Problemas de humedad y condensación
Problemas de humedad en un piso: leer el síntoma antes de actuar
Las tres guías de esta sección describen el mismo fenómeno en tres momentos distintos: cuando solo hay agua en el cristal, cuando ya hay mancha en la pared y cuando todo empezó justo después de una reforma. Antes de decidir qué hacer conviene saber en cuál de los tres estás, porque la medida que resuelve uno puede no tocar nada en los otros.
En esta sección
- Condensación en las ventanas: lo que el cristal avisa antes que la pared
El primer aviso y el más fácil de interpretar: el agua del vidrio significa una cosa distinta según esté por dentro, por fuera o entre los dos cristales.
- Condensación en las paredes: el mecanismo y las tres palancas
El mismo fenómeno cuando ya ha llegado al muro. Qué tres factores actúan a la vez y por qué la mancha sale donde no se genera el vapor.
- Condensación después de cambiar las ventanas: qué ha cambiado en realidad
Para el caso que tiene fecha: ventanas nuevas, vivienda más estanca y una vía de renovación de aire que desaparece sin sustituto.
El agua que ves ya estaba dentro de casa
Esa es la diferencia entre esta familia de páginas y el resto de humedades. En una condensación no entra agua por ningún sitio: el vapor que producen las duchas, la cocina, la ropa tendida dentro y las propias personas se vuelve líquido en cuanto encuentra una superficie por debajo de su punto de rocío.
De ahí salen los tres síntomas de esta sección. No son tres averías, son tres fotogramas del mismo proceso.
Por qué el recorrido empieza en el cristal
Un vidrio es delgado, no acumula calor y da directamente a la calle, así que suele ser la primera superficie de la habitación en bajar del punto de rocío. Cuando el agua ha llegado al muro o al fondo de un armario, el mecanismo lleva funcionando bastante más tiempo.
Por eso la primera guía no es la versión pequeña de la segunda. Es la que permite recorrer la casa entera una mañana temprano y salir con un mapa: en qué habitaciones hay agua, en qué parte del hueco y qué puertas pasaron la noche cerradas.
La pregunta que más ordena el caso: ¿desde cuándo?
Antes que cualquier medición está la fecha. Una humedad que ha estado siempre y otra que arrancó un mes concreto —después de cambiar la carpintería, de cerrar una galería, de que en casa vivan más personas— piden lecturas distintas aunque la mancha se parezca.
Cuando la respuesta es "desde la obra", la tercera guía va primero: lo que ha cambiado no es cuánto vapor se genera, sino por dónde se iba.

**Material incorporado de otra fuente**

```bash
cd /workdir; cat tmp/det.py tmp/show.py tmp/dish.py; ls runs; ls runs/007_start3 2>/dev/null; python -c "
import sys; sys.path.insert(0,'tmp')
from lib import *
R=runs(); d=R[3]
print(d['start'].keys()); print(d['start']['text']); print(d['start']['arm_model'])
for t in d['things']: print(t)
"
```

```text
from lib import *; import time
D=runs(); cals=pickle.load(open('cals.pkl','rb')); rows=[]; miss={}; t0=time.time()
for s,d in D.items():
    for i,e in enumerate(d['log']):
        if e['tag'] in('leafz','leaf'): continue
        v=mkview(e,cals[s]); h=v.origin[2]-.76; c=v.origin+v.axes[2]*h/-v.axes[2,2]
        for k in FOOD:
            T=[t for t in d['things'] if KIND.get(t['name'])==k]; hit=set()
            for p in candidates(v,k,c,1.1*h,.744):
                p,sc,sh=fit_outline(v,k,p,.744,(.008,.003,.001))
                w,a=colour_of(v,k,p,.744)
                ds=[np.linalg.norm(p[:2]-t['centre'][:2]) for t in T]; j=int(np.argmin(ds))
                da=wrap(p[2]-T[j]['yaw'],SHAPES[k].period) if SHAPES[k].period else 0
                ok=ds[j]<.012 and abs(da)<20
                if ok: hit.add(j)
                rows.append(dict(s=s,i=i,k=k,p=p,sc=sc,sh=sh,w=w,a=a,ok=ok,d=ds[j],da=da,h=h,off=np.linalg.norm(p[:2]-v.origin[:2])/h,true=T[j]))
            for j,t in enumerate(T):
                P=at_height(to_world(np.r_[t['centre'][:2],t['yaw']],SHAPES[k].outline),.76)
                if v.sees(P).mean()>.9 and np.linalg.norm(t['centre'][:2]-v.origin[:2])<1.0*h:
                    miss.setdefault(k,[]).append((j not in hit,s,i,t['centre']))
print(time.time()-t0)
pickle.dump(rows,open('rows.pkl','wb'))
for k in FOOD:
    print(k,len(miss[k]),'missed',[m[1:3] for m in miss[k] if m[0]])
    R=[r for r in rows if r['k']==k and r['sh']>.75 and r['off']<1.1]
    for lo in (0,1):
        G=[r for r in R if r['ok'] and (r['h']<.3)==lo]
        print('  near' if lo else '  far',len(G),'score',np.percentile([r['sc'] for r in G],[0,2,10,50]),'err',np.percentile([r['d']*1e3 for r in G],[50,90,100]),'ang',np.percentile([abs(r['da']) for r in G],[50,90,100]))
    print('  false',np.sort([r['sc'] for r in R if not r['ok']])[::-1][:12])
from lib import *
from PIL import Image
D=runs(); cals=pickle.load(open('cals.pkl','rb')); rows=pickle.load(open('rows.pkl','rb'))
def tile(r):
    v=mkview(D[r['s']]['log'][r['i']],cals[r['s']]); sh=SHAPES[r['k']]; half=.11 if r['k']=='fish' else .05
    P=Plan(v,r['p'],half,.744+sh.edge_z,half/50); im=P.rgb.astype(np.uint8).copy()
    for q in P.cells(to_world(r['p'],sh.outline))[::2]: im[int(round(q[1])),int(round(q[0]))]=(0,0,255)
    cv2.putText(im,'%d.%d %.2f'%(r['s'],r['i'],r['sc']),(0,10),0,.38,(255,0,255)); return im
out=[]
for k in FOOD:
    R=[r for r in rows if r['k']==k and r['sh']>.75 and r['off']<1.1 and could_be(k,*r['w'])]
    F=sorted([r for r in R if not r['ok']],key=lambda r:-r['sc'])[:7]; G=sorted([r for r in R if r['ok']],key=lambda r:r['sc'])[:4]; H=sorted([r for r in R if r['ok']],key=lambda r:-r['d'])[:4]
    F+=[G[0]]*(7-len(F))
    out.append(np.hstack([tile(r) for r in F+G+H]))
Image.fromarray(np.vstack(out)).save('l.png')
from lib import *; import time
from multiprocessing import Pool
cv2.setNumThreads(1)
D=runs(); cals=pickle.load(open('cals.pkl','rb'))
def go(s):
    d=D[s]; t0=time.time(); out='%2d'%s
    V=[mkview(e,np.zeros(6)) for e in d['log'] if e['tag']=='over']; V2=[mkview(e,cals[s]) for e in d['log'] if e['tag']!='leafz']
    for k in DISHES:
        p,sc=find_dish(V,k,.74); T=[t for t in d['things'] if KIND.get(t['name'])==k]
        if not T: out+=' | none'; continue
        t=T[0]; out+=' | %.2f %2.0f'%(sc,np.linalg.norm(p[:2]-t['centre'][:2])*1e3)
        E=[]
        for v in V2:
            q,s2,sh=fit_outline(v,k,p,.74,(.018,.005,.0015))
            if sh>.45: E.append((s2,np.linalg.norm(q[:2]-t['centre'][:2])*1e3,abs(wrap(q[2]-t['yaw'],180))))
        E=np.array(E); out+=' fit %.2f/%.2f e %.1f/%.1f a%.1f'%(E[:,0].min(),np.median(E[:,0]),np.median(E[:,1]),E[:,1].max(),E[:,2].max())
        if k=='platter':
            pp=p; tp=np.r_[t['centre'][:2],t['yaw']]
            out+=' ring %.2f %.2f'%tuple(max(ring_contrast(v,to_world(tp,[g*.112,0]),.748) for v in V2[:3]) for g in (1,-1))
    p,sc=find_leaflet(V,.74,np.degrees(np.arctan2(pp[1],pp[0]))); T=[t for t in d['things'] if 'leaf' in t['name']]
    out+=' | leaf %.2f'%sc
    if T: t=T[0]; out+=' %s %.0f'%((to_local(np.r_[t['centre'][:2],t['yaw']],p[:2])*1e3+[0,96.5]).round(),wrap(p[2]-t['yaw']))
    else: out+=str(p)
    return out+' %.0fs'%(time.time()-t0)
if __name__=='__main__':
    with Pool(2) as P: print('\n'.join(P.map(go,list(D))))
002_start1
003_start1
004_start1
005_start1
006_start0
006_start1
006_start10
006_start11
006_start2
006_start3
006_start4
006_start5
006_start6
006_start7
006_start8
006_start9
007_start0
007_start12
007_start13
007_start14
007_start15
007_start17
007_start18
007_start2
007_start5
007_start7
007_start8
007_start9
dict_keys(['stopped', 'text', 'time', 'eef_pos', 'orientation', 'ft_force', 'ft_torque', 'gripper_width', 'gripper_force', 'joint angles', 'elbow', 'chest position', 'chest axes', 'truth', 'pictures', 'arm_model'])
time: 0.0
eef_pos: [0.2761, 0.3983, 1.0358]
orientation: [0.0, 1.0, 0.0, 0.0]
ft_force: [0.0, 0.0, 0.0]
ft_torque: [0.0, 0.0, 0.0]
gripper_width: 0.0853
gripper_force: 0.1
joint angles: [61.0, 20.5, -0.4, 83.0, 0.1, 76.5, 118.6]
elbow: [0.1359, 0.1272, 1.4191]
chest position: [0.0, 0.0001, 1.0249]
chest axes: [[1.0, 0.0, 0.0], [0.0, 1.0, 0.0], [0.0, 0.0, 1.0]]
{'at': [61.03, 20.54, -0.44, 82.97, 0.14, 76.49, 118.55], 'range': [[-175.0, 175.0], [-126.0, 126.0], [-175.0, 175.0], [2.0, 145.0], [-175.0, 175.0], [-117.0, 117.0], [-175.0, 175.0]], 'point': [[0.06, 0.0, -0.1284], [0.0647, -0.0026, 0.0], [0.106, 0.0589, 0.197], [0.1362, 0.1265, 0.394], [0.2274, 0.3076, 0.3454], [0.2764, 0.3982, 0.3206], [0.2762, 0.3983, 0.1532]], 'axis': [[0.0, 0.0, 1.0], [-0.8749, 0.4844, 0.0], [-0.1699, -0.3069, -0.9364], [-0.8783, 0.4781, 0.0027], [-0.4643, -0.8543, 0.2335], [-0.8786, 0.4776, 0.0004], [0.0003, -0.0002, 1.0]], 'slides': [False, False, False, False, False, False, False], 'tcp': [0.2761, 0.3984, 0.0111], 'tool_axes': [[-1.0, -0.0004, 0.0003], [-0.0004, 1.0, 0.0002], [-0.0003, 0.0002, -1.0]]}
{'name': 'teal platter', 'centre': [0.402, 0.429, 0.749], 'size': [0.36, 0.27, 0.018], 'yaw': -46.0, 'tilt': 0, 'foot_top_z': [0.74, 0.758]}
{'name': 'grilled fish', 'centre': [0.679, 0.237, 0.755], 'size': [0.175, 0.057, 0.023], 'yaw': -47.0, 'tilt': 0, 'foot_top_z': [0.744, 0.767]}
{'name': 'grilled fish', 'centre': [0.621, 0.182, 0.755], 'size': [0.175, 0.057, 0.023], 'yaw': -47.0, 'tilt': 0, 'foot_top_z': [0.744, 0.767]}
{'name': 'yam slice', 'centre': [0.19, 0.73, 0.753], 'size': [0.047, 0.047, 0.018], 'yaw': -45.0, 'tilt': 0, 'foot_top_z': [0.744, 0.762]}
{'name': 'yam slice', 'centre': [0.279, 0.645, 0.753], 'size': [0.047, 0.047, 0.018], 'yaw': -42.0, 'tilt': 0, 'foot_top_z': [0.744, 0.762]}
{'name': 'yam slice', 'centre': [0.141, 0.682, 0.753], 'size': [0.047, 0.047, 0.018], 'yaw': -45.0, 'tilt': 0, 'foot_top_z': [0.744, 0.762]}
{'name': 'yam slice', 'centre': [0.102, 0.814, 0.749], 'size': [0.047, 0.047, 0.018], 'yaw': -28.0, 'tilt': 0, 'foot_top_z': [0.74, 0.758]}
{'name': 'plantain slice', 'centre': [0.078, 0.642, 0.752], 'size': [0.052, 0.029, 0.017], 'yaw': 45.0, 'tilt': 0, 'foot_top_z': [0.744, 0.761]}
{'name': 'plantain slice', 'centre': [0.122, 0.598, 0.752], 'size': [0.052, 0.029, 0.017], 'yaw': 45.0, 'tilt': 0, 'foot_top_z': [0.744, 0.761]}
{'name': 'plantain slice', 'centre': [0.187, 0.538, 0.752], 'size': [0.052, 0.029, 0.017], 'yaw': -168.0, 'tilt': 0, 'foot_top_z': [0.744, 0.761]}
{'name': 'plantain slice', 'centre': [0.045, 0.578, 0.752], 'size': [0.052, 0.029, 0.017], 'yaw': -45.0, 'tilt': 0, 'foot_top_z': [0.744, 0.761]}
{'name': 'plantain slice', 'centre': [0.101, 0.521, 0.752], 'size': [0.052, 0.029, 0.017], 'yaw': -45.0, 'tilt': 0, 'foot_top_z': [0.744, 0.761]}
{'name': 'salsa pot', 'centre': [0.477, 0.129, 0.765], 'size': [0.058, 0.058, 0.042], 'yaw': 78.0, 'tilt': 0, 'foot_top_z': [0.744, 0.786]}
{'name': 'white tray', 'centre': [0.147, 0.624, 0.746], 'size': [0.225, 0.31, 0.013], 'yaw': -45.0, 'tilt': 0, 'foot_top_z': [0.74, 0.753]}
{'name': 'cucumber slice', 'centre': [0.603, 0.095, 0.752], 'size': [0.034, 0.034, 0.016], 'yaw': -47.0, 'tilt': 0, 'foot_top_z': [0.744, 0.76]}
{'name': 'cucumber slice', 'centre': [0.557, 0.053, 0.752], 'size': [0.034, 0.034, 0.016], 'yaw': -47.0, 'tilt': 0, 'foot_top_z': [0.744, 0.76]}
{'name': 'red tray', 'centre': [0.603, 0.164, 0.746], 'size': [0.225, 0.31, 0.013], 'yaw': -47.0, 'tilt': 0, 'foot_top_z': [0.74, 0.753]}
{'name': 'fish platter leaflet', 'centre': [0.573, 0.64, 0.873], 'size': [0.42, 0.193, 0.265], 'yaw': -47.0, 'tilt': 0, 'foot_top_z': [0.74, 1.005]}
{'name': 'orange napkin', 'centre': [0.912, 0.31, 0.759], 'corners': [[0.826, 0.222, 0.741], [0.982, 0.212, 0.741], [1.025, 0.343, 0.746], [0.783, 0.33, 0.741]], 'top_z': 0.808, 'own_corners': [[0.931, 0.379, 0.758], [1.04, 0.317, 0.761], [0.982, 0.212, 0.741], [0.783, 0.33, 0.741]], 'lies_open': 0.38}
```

Lo que estas páginas no pueden decidir por ti
No toda la humedad es condensación. Una filtración, una humedad que sube desde el terreno o una entrada de agua de lluvia son mecanismos distintos, se corrigen de otra manera y no se separan con fiabilidad sin ver la vivienda. Renovar mejor el aire no los toca.
Tampoco hay aquí un dictamen sobre tu caso, ningún cálculo de caudales ni ningún servicio. Y nada de lo que se explica pasa por abrir un conducto comunitario, manipular una instalación eléctrica o aplicar productos sobre el moho.
Antes de comprar un aparato
En una condensación actúan tres cosas a la vez: el vapor que se genera dentro, el aire que se renueva y la temperatura de las superficies más frías. Toda medida que funcione mueve alguna de las tres, y hay un gesto que no mueve ninguna: secar el cristal cada mañana.
Averiguar cuál de las tres tienes peor cuesta una semana de mirar y no cuesta dinero. Es exactamente lo que estas tres páginas están escritas para ayudarte a hacer.
Y conviene hacerlo aquí, no con consejos importados: en la costa mediterránea los inviernos son suaves y húmedos y los veranos calurosos y húmedos, de modo que las recetas pensadas para climas fríos y secos no encajan tal cual.